Competitive Market Analysis (CMAs) are easy to find and study. And, they are most often pretty simple. What do most Realtors® do to calculate home values? In the real world, in small offices all across America, Realtors® use the magical formula – price-per-square-foot. Most agents will take 3/4/5 sales which they deem the most “comparable” and calculate a price-per-sqft. They take the average price-per-sqft of their comps and then apply that average number to their listing’s square footage total. Where they get that number from is one of those “it depends.” Too many agents simply take the sqft number from the local tax office and do the math (Very few agents measure homes any more). Let’s just say we have a 2,200 sqft dwelling, and multiply that number times the average of $120.00 per-sqft, and they get a listing price of $264,000. The problem starts with the accuracy of the tax department’s sqft numbers. After over a decade of studying the tax records, these numbers are wrong far more often than they are right. With the exception of large urban markets where there are thousands of similar homes built in tract developments, the majority of sqft information in tax records is wrong; and in error enough to change home values anywhere from five to fifty grand. Think about that! (It’s not the tax department’s job to get precise sqft data. They don’t need it and never get to go inside any house-mission impossible).
Realtors® have the least amount of training of anyone who works in the home buying/selling process, and they typically get paid the most (anything wrong with that picture?). Most don’t get the training they need to really do a professional job of pricing homes. For the agents who say “we just don’t use a price-per-sqft formula,” I say let’s look at the last five CMA’s from your office and then we’ll talk.

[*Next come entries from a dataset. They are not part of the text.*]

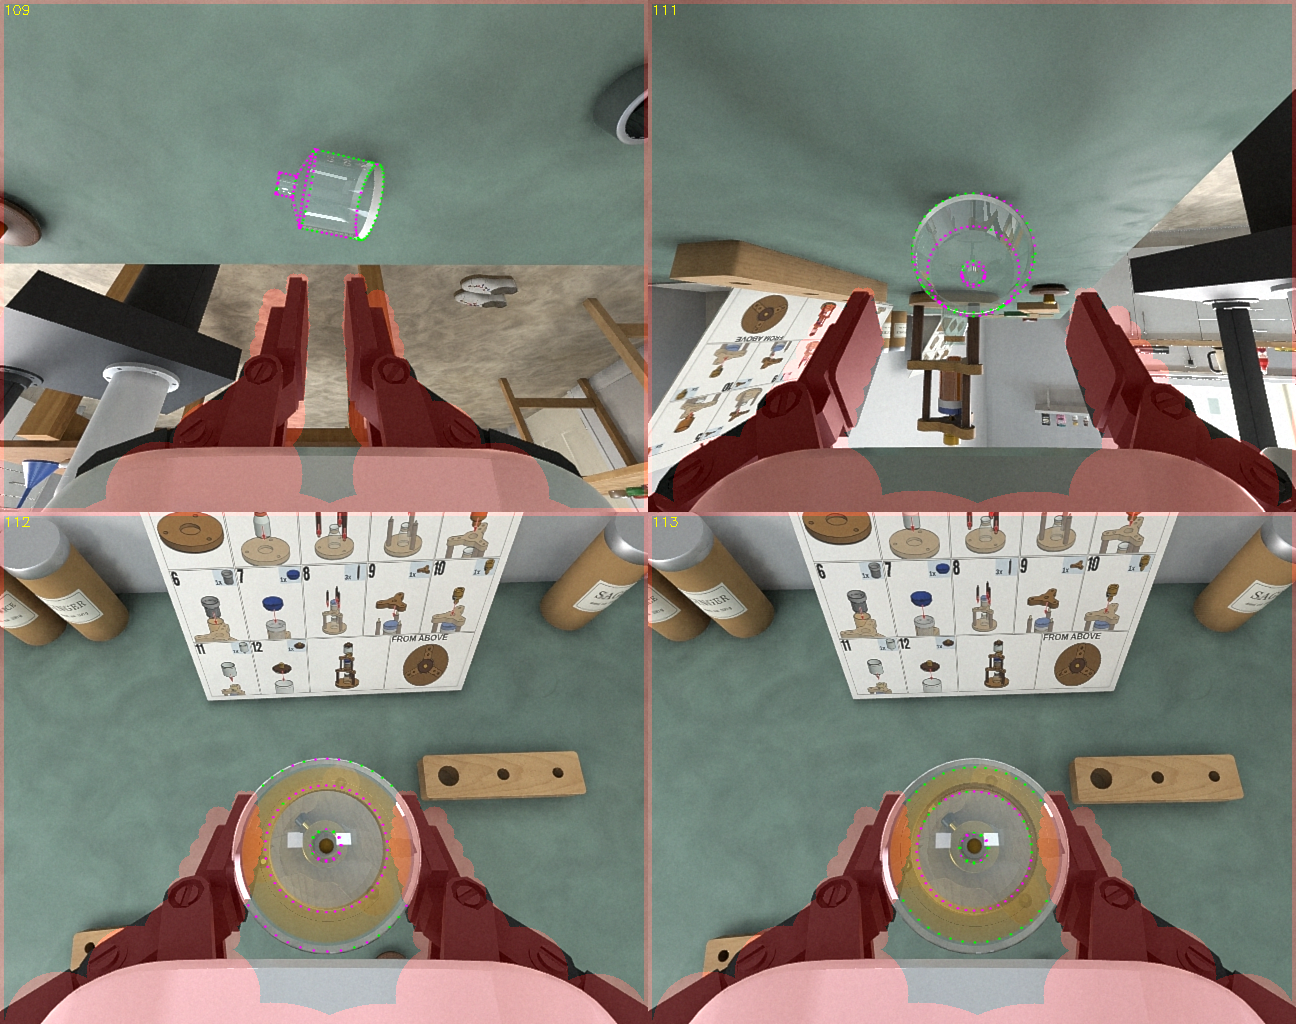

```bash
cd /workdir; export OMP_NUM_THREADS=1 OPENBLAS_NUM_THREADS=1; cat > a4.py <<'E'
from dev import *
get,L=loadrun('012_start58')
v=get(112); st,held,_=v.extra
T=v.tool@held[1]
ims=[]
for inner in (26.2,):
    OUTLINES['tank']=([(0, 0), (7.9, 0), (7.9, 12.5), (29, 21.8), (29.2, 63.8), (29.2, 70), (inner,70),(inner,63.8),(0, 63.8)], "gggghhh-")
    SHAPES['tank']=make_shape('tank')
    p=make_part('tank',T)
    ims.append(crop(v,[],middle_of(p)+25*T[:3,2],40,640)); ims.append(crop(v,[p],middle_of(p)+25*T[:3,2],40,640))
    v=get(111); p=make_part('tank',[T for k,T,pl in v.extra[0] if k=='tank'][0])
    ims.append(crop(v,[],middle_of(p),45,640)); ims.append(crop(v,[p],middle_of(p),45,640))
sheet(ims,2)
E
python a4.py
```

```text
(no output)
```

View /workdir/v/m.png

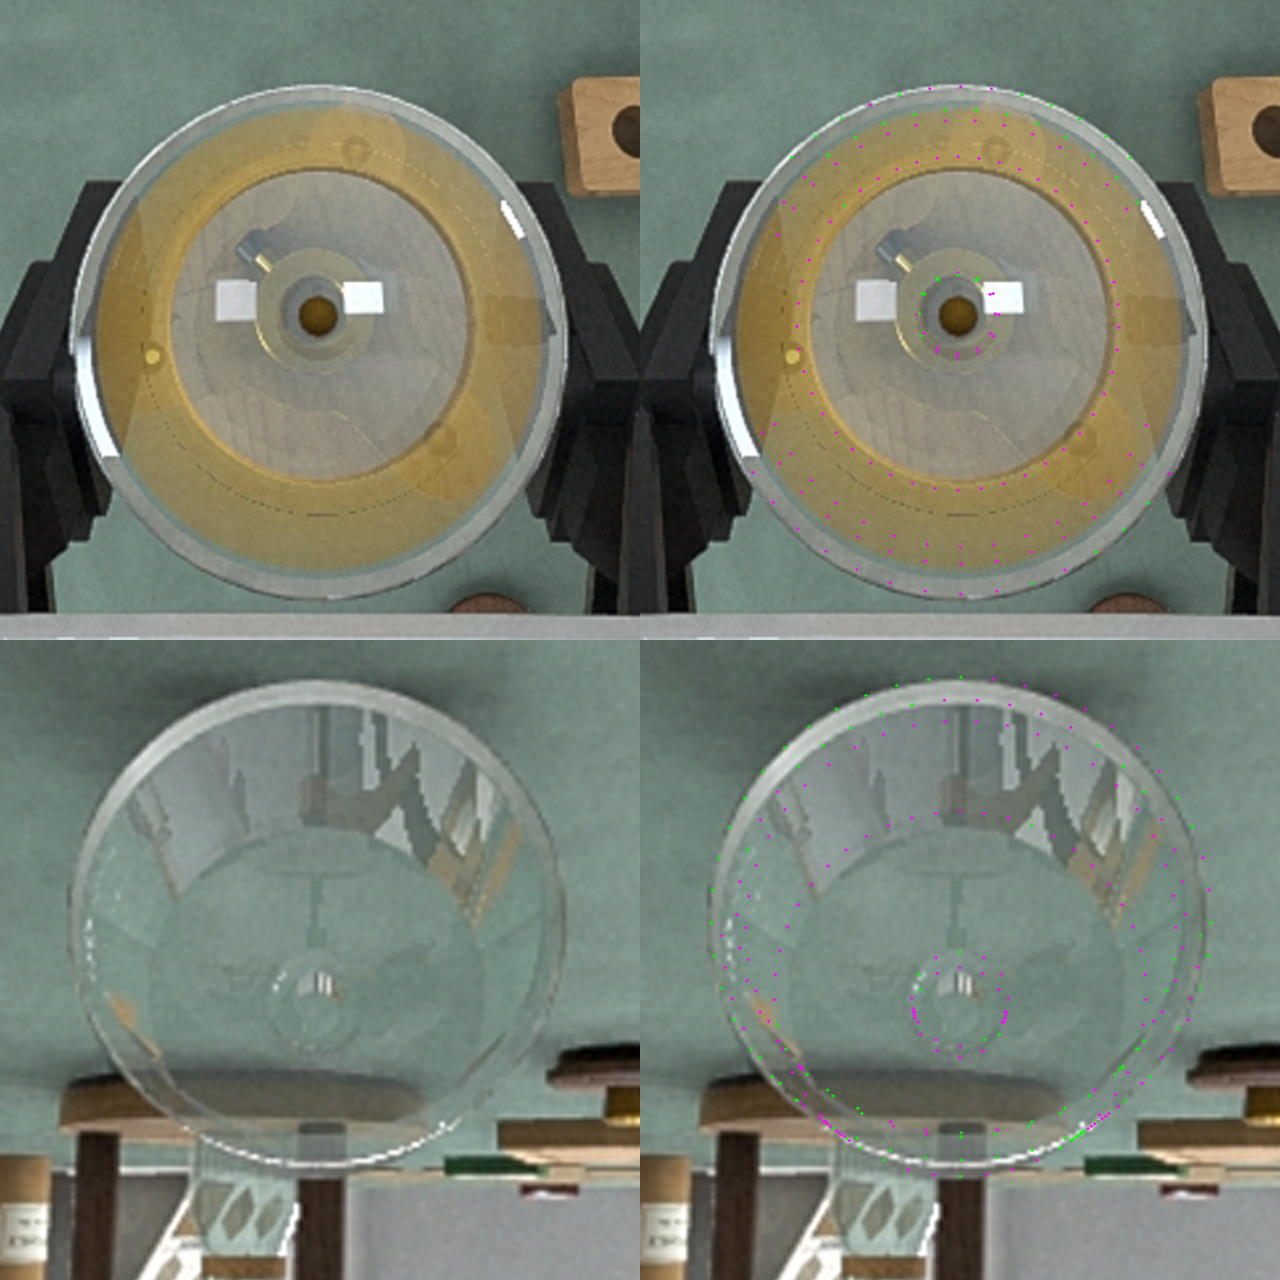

After an agent prices a home and gets a contract, then the sky darkens and the world rumbles with changes. All of a sudden everybody wants to know every detail of how the home is valued. They want to know every choice an appraiser makes. They want things explained that take appraisers years to learn. So even if the appraiser explains it in great detail, they have no clue. It’s like the janitor insisting the doctor explain every move he/she makes. What a crazy system we have grown into since Dodd-Frank. Just imagine if we asked a few of these questions to real estate agents… silence would fill the air.
Appraisers get the blame for too many low appraisals, when the real problem started at the beginning of the process with the listing agent, who might have been swayed by Zillow® or the over-confident home-owner, or even the mailman who has a daughter that works in real estate in the next state over. In the big picture, our system is out of control and common sense has left the building. All this talk of standardization and big data is useless without accurate data, and MLS just doesn’t provide it anymore. Every property is unique in some aspect and appraisers are the best chance at finding out the fair value. Is the system perfect, no. However, it is far superior to any automated solution. Local expertise and a physical inspection are important parts of consumer protection. Without it, and without a living, human appraiser in the process, consumers will end up being cheated. All this technology is meant to help the appraiser, not to replace them. The automated revolution needs to be stopped in its tracks. It is NOT the answer to better appraisals.
It’s time to look a little closer at the home pricing system at the beginning stages of the process. And, to look closer at the MLS and how real estate agents are trained. It’s time to get off the appraisal reform bandwagon and look at Realtor® reform, which actually might make the system better. All banks see is the potential profits from an automated valuation system. If the government truly cared about consumer protection, the real estate pricing system needs a make-over. We need to reform real estate education, improve the “quality” in MLS, and get Realtors® to be more responsible for the real property information they provide.